Correio braziliense, n. 19969, 25/01/2018. Política, p. 3

 

Eles sabem que eu não cometi um crime

Paulo de Tarso Lyra 

25/01/2018

 

 

Pouco mais de duas horas após o término do julgamento no Tribunal Regional Federal da 4ª Região em Porto Alegre, Lula foi à Praça da República, no centro de São Paulo. Disse que pode até aceitar o resultado do julgamento no qual os três desembargadores o condenaram a 12 anos e 1 mês de prisão, mas não aceitava a mentira. “A decisão de hoje eu até respeito”, disse ele. “O que eu não aceito é a mentira pela qual eles tomaram a decisão. Eles sabem que eu não cometi um crime. Eu me disporia a ficar com os três juízes um dia inteiro para que eles me mostrassem qual é o crime que o Lula cometeu”, discursou.

O PT gritou alto após a sentença, mas vai se reunir hoje, na sede da CUT, em São Paulo, para decidir o futuro.
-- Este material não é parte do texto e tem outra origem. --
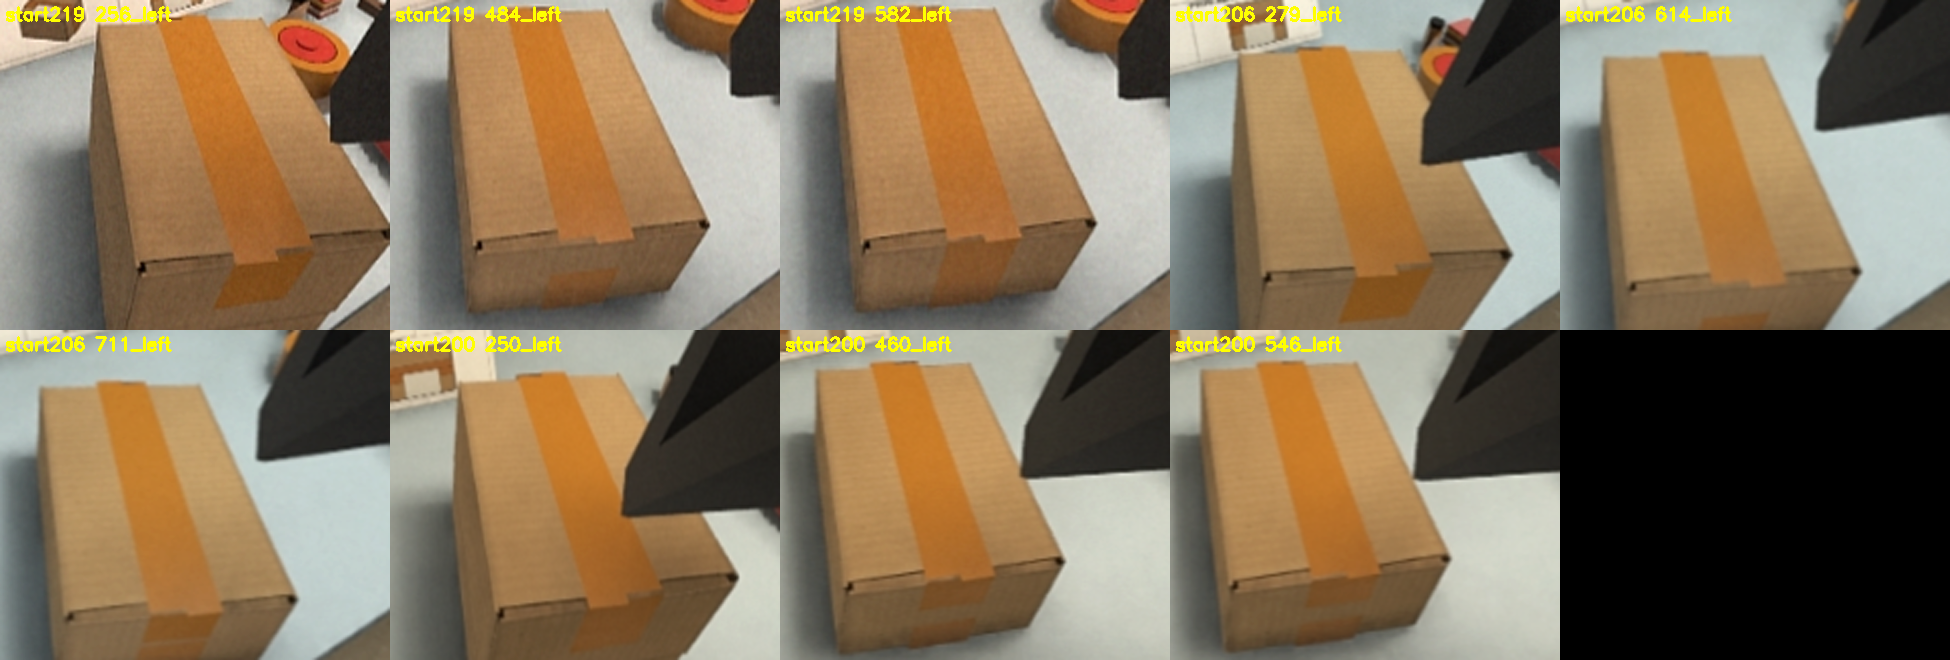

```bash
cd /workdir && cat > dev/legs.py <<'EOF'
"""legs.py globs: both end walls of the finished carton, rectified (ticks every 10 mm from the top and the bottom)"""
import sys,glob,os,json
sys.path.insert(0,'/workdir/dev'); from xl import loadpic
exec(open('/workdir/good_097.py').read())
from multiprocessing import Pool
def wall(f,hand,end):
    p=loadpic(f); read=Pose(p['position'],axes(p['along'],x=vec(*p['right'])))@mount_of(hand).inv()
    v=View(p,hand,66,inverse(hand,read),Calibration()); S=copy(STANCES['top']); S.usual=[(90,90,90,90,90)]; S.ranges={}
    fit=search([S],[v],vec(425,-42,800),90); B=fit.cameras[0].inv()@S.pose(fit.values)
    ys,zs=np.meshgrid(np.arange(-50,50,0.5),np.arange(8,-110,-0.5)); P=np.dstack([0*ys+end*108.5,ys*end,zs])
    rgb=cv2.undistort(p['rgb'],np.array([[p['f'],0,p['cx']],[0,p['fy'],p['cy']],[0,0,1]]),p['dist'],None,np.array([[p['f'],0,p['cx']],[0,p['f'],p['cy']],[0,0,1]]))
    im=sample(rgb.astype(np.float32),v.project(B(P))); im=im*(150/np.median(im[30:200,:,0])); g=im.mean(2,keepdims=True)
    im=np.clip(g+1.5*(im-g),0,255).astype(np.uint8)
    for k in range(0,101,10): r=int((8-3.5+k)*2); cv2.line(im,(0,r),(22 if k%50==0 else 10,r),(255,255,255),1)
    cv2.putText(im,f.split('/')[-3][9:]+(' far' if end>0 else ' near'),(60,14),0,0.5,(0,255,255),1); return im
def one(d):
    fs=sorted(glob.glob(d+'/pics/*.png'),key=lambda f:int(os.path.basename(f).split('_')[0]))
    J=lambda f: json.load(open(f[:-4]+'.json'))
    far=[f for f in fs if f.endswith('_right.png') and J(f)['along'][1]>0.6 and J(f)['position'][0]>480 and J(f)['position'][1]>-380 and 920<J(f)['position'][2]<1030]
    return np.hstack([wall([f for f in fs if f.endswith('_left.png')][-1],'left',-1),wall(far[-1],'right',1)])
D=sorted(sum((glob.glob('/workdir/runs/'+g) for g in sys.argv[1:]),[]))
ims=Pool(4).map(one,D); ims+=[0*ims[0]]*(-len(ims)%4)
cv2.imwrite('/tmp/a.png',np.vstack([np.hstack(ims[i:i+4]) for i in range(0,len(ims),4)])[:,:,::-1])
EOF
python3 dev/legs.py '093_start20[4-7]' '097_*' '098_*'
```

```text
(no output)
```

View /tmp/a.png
Um cacique da legenda chegou a confidenciar que será um encontro para discutir o pós-Lula. Corrigiu-se em seguida, dizendo que era “pós-condenação”. Ainda assim, a percepção é de que as coisas complicaram. Os tradicionais aliados de esquerda soltaram notas de apoio ao ex-presidente antes do julgamento, mas apenas o PCdoB estava com representantes da Executiva Nacional no palanque de Porto Alegre.

O PDT terá a convenção nacional para ratificar a candidatura de Ciro Gomes ao Planalto em 8 de março. O PSol realizará um encontro entre 1º e 2 de fevereiro para escolher seu nome — o favorito até agora é o dirigente do Movimento dos Trabalhadores Sem-Teto (MTST), Guilherme Boulos. O próprio PCdoB, de olho no futuro, na necessidade de eleger uma bancada robusta para não ser engolido pela cláusula de barreira, pretender manter Manuela D’Ávila na urna presidencial. “É uma maneira de manter viva as ideias do campo progressista”, declarou a presidente nacional da legenda, deputada Luciana Santos (PE).

O próprio Lula, em seu discurso em São Paulo, foi mais comedido que o partido. “Não estou preocupado se vou ser candidato a presidente ou não. Quero que peçam desculpas pela quantidade de mentiras que colocaram sobre mim”, disse ele. Sem deixar isso claro, ensaiou um discurso para ser usado por quem possa sucedê-lo como candidato do PT ao Planalto. Destacou que programas de seu governo, como Fies e Prouni, estão diminuindo, e que o trabalho com carteira assinada está ameaçado.

“Eles não podem prender o sonho de liberdade, as ideias. Lula é apenas um homem de carne e osso. Podem prender o Lula, mas as ideias já estão colocadas na cabeça da sociedade brasileira. As pessoas já sabem que é gostoso comer bem, morar bem, viajar de avião, comprar carro novo, ter casa com televisão e computador”, discursou.

Tom mais alto

Já a nota da presidente do PT, senadora Gleisi Hoffmann (PR), foi mais dura que as palavras do próprio Lula. Segundo ela, o julgamento de ontem foi o “início de mais uma jornada do povo brasileiro em defesa da democracia e do direito inalienável de votar em Lula para presidente da República”. E afirmou que a sentença do TRF-4 foi uma farsa, fruto do “engajamento político-partidário de setores do sistema judicial, orquestrado pela Rede Globo, com o objetivo de tirar Lula do processo eleitoral”. Em nota, o Grupo Globo afirmou que a menção à Rede Globo na nota do PT “merece apenas um comentário: ela é desrespeitosa, despropositada, fora da realidade”.

O encontro de hoje contará com a presença de Lula, da ex-presidente Dilma Rousseff, dos senadores, deputados federais e estaduais, governadores, presidentes dos diretórios estaduais do PT e dirigentes dos movimentos sociais. Gleisi conclamou todos os democratas do Brasil para estarem “mais unidos do que nunca, fortalecidos pelas jornadas de luta que mobilizaram multidões nos últimos meses”.

Além da dificuldade natural de pensar em um cenário eleitoral sem Lula, caso o ex-presidente não consiga, de fato, concorrer, o PT tem outro problema a resolver: quem será este nome? A hipótese mais provável seria o ex-governador e atual secretário de desenvolvimento econômico da Bahia, Jaques Wagner. Ex-ministro de Lula e Dilma, Wagner terminou o governo estadual bem avaliado e elegeu o sucessor, Rui Costa, além de seu vice, Otto Alencar (PSD) ter sido eleito senador.